Quality is what we deliver. Every organisation works on measuring their product or services delivery performance. A few pertinent questions around Delivery Performance Measurement are:
1. Are we Measuring what we are Delivering?
The most obvious response to this would be “yes”. However, often these measurements are from business or organisations perspective not customers perspective. For example, a recruitment consulting organisation was measuring the proportion of requirements (positions) that have been closed, but the time taken to close was not getting measured. Even in cases when it was being measured, the definition of start point and end point of the process was not defined. Often organisations view is narrower than customers’ view. For example, the consulting company may look at starting point as the time when they received requirement, but customer may be considering the start point as the time when they have communicated or released order. In most repair workshop the start time on job is from the time the vehicle was handed over to workshop. For customer the count down begins from the time he has entered the workshop.
2. Do we tell customers what we are delivering?
There must be organisations who are measuring a lot of indicators. How much of it is being communicated to customers? Even when it is communicated, it is communicated only when it is asked for. A common example is in the banks. Most banks have defined and displayed SLA’s on how long it should take for customers to get their services from a counter for different category of services. Some examples are time taken to get a demand draft or time taken to withdraw cash etc. How many times customers are told the performance of the Bank on those parameters? Why declare a standard if it doesn’t get measured or do not get shared. Another example would be TataSky (in India) may be communicating with customers on the additions of channels or new services. But they rarely communicate the data on outages (downtime) in services for various reasons that can be assigned to their delivery performance.
3. Do we inform our stakeholders on what we are delivering?
There are others in the organisation who would be interested in knowing what is being delivered. In many FMCG companies, it is very common to provide more than declared quantity to ensure compliance. This is often called as Give Away. There are many instances where this is not measured periodically and communicated to all stakeholders. There have been instance of complaints on lesser weights / quantity based on what was being given not based on what is declared.
A survey conducted by ASQ along with American Productivity and Quality Centre (APQC) was published in August 2013 issue of Quality Progress. One of the interesting finding was that only 27% of organisations agreed that they provide information about delivery to their customers. The rest were either not providing or providing it in parts. What is more worrying is only 33% of front-line staff measures this on a daily basis. At this level of measurement, any improvement in customer delivery performance would be either incidental or in pockets. This article is available at http://asq.org/quality-progress/2013/08/global-quality/measuring-up.html. Access to this article may require membership to ASQ.

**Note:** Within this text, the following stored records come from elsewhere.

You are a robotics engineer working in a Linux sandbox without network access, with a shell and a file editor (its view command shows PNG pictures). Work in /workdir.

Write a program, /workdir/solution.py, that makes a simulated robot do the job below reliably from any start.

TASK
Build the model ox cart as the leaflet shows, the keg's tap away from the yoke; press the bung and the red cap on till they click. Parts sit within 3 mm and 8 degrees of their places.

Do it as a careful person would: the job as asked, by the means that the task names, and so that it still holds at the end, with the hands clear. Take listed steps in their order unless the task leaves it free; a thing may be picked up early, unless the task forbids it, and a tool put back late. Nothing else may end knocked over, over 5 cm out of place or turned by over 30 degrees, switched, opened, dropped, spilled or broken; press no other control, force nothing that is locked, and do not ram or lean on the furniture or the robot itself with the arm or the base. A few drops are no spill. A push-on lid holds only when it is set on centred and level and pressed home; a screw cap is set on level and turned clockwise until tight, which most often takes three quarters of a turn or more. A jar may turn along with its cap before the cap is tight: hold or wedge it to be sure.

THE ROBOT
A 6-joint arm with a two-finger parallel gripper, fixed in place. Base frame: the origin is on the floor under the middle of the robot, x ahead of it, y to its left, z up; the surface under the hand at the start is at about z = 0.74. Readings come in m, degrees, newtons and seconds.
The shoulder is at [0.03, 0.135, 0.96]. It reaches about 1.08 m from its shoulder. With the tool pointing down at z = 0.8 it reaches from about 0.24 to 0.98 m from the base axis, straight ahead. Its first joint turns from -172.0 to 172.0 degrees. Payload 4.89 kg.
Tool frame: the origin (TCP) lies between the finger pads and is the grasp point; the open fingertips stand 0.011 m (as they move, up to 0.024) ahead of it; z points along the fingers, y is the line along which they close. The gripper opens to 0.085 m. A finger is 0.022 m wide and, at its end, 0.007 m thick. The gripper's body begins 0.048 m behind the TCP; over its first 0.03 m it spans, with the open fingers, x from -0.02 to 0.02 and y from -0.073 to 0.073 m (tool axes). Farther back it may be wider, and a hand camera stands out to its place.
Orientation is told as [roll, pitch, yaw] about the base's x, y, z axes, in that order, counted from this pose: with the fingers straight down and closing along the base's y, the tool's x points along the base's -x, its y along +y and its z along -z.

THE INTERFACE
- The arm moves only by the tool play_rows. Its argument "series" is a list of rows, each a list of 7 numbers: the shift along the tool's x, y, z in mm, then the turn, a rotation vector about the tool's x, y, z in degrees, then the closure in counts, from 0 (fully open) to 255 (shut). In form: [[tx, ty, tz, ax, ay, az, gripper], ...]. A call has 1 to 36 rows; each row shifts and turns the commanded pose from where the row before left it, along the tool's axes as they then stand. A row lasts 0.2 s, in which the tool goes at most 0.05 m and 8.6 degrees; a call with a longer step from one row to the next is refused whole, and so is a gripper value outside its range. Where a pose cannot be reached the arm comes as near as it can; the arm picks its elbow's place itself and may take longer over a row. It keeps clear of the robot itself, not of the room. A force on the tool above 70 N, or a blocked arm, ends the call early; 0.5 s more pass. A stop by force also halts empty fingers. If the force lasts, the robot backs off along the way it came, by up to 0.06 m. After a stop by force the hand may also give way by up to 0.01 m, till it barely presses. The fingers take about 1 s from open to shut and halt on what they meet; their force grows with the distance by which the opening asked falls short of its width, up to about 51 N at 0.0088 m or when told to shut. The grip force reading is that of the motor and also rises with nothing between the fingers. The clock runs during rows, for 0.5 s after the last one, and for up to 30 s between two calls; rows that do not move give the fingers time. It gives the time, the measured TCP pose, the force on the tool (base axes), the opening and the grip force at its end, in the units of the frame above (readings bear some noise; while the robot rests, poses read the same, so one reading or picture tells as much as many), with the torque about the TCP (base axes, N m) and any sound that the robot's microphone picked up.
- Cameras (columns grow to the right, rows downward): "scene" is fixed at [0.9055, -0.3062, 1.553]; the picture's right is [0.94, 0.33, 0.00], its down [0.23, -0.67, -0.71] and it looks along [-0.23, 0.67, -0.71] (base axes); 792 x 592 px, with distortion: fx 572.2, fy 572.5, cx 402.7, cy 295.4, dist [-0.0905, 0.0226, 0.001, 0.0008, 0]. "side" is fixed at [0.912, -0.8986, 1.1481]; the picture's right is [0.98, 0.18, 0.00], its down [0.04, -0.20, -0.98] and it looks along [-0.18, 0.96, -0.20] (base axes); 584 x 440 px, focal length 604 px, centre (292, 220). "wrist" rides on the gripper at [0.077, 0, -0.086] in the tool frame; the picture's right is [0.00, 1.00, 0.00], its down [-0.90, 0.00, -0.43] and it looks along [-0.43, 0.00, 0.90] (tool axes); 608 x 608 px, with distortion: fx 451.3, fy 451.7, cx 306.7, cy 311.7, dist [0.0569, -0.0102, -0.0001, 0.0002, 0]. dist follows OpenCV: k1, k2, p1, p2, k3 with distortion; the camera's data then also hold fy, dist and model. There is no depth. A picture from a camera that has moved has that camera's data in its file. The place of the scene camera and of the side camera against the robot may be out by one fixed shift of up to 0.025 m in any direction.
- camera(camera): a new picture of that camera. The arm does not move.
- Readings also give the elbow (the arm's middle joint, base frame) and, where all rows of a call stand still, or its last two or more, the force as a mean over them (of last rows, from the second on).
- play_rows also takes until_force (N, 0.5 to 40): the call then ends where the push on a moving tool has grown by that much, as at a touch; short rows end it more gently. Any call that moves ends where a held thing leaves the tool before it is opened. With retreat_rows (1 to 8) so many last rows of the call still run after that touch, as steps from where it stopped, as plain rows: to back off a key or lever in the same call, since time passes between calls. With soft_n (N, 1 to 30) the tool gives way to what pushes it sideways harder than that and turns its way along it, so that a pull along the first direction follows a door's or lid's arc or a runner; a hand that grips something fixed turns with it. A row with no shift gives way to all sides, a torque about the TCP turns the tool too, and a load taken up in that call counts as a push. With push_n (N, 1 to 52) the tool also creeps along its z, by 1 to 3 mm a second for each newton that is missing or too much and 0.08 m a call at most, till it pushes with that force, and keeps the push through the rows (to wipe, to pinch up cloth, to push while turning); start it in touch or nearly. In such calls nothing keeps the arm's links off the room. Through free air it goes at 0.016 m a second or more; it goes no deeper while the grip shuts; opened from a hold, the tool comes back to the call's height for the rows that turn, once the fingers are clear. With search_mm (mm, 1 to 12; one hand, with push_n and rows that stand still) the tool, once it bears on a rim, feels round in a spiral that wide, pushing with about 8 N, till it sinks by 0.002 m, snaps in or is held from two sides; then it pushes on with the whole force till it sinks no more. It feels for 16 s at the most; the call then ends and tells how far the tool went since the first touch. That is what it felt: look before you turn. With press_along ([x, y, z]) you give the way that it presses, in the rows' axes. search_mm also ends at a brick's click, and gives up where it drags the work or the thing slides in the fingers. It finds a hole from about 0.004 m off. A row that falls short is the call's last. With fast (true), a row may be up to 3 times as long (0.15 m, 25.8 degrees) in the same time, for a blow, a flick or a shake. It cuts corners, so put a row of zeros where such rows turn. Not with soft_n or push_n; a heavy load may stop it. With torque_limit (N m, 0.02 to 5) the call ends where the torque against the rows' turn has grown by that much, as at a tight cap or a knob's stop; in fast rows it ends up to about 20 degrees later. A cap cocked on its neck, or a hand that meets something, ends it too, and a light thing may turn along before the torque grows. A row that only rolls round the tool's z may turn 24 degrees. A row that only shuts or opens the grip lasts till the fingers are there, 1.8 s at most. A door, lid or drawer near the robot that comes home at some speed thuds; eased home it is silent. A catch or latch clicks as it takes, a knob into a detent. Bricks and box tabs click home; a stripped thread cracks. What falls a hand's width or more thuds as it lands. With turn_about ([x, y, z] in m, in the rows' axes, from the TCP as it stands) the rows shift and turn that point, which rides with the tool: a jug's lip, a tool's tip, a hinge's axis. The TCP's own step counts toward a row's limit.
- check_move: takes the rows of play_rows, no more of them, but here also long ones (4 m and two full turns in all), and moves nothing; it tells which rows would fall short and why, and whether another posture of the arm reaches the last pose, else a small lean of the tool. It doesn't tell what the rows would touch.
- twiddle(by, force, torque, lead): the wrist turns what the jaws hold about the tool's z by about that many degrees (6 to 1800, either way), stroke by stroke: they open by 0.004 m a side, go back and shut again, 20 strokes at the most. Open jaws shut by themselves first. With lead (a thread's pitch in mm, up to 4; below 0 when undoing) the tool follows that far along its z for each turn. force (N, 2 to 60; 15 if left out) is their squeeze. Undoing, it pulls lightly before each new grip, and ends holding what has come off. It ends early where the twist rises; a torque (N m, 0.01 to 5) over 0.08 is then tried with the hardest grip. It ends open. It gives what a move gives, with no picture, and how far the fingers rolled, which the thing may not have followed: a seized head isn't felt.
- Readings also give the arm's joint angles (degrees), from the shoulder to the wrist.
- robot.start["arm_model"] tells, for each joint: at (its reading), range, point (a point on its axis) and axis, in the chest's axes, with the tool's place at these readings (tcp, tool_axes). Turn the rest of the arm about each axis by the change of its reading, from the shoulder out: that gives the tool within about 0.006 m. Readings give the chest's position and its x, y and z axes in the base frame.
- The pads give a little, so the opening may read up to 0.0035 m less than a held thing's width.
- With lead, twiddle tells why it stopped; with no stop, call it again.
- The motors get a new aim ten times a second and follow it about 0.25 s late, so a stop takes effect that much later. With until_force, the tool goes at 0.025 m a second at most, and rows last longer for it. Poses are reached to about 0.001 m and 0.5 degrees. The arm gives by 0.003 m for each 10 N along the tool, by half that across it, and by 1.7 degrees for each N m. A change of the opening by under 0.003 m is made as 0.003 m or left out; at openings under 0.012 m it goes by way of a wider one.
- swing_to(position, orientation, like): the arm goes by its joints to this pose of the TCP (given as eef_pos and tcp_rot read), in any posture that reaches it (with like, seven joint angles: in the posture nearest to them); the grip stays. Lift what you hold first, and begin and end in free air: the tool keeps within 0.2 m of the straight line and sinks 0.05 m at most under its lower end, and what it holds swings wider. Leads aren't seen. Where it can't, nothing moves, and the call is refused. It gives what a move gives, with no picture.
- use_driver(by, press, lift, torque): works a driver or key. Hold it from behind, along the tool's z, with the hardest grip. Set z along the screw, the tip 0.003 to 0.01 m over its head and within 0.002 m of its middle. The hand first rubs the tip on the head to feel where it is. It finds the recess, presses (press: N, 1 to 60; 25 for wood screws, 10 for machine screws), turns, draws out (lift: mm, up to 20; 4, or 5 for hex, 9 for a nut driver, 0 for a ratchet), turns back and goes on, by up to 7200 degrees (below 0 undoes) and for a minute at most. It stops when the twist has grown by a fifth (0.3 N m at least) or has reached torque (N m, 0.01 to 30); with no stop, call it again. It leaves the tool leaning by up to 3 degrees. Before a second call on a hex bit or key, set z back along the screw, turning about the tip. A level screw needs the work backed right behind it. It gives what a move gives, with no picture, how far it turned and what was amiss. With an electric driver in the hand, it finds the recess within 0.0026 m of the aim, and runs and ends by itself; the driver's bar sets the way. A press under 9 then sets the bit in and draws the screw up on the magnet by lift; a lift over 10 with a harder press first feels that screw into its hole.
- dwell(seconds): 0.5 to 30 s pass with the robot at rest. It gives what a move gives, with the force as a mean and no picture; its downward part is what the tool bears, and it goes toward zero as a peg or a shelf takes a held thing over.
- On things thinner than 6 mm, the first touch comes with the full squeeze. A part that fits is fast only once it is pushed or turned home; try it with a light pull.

It is important to understand the reasons behind the instances and issues relating to measuring and communicating Delivery Performance Measure:
- Many professionals do not invest in understanding the requirements of the customer. The “marketing” today at ground level has become more of “what organisation provides” rather than “what issues of customer gets resolved” This calls for switching from “looking from organisation’s perspective” to “looking from customer’s perspective. This often requires investment and building knowledge about how customers uses the products and services. Such approaches would lead to genuine Value Additions from customer’s perspective. A leading service provider had divided it customers into Premium and General category. The only differentiating factor was the price that is being charged to the customers. The service delivery and communication of service delivery was same. This obviously over a period became a key factor in poor performances leading to significant customer’s dissatisfaction.
- The business and customers is progressively moving towards services. The products are merging into service. Most products are already a commodity or it is only a matter of time that they become commodity. Measuring services requires different tools, different thinking.
- Most stakeholders at the senior management get worried about services only after customer has submitted a formal complaint. The result of such thinking approach is that most organisation today measures “number of customer complaints received”. Most organisation have objectives on reducing customer complaints and often linked to the Performance Criterion of their managers. This is possibly the easiest objective to achieve to impress the senior management in short run. The easiest way to achieve this would be to ignore complaints or convert complaints into inquiry.
Organisation would need to re-look at their processes and measurement system to bring in changes. Some of the steps would be
- Conduct a processing mapping exercise from customer’s perspective
- Minimize all measures that are not expectation of the customers
- Eliminate (if possible) all lag measures that are not of customers’ interest
- Create a strong MIS or provide access to customers to know the status by themselves on the performance levels.